Choose organic for reduced pesticides, food additives
If you’re wondering whether to go organic for better health in the New Year, you may need to weigh a few factors before making your decision.
Author : Brandi Schlossberg, Health Source
According to nutrition experts, your first concern should be getting plenty of fruits, vegetables, whole grains, lean meats and other healthy foods — regardless of whether these items are organic.
“You need to eat fruits and vegetables, minimize empty calories and maintain a healthy weight whether you eat organic foods or not,” said Keiko Case, a licensed and registered dietitian with Northern Nevada Medical Center. “The most benefits come from eating healthful foods, avoiding processed foods and limiting sugar, fat and salt-loaded junk foods.”
For those who choose to purchase organic goods, the motivation to do so may come from a desire to avoid pesticide residues and food additives, promote planet-friendly practices or all of the above. In terms of pesticides, however, the residue level on most conventionally grown produce does fall within government guidelines for safety.

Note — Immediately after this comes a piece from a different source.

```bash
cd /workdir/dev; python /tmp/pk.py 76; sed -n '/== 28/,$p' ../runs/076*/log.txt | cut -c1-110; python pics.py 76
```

“Our food supply is very tightly regulated and tested for pesticide residues to make sure they’re within an acceptable range,” said Johanna Dibble, a licensed and registered dietitian with Northern Nevada Medical Center. “Just remember to always wash your produce thoroughly before consuming.”
However, some folks may decide to go organic if they want to eat produce with even lower levels of pesticide residues, as well as fewer food additives and processing aids, such as preservatives. With a lack of conclusive evidence that organic foods are better for health, the decision to buy these goods tends to be based more on personal concerns and preferences.
Given that organic farming practices are designed to decrease pollution and increase soil and water conservation, the environmental up side of buying organic food seems to be more clear-cut than the health benefits.
As you consider whether to go organic across the board, only with certain foods or not at all, it may help to have a better understanding of what organic food labels actually mean.
For starters, produce can be called organic only if it was grown without the use of most synthetic fertilizers and pesticides. If a synthetic substance is used to grow organic produce, it must meet the United States Department of Agriculture (USDA) standards as far as its effects on human health and the environment.
“As for organic meat, regulations require that animals are raised in living conditions accommodating their natural behaviors (like the ability to graze on pasture), fed 100-percent organic feed and forage, and not administered antibiotics or hormones,” according to the USDA website.
For processed, multi-ingredient foods, the USDA organic standards do not allow the use of artificial preservatives, colors or flavors. In addition, no food can carry the USDA organic label if it is grown or handled using genetically modified organisms.
If you are aiming to pick and choose which foods you buy organic based on pesticide levels, licensed and registered dietitian Stephen Compston of Renown Health recommends taking a look at the Environmental Working Group’s website, where you can find a list of produce ranked from worst to best in terms of pesticide residue.
However, Compston added that simply eating more produce — organic or not — should be the first priority for better health.
“It’s most important to just eat more plants, regardless of how they were grown,” he said. “You will still see the health benefits of eating more fiber and the vitamins and minerals in those foods.”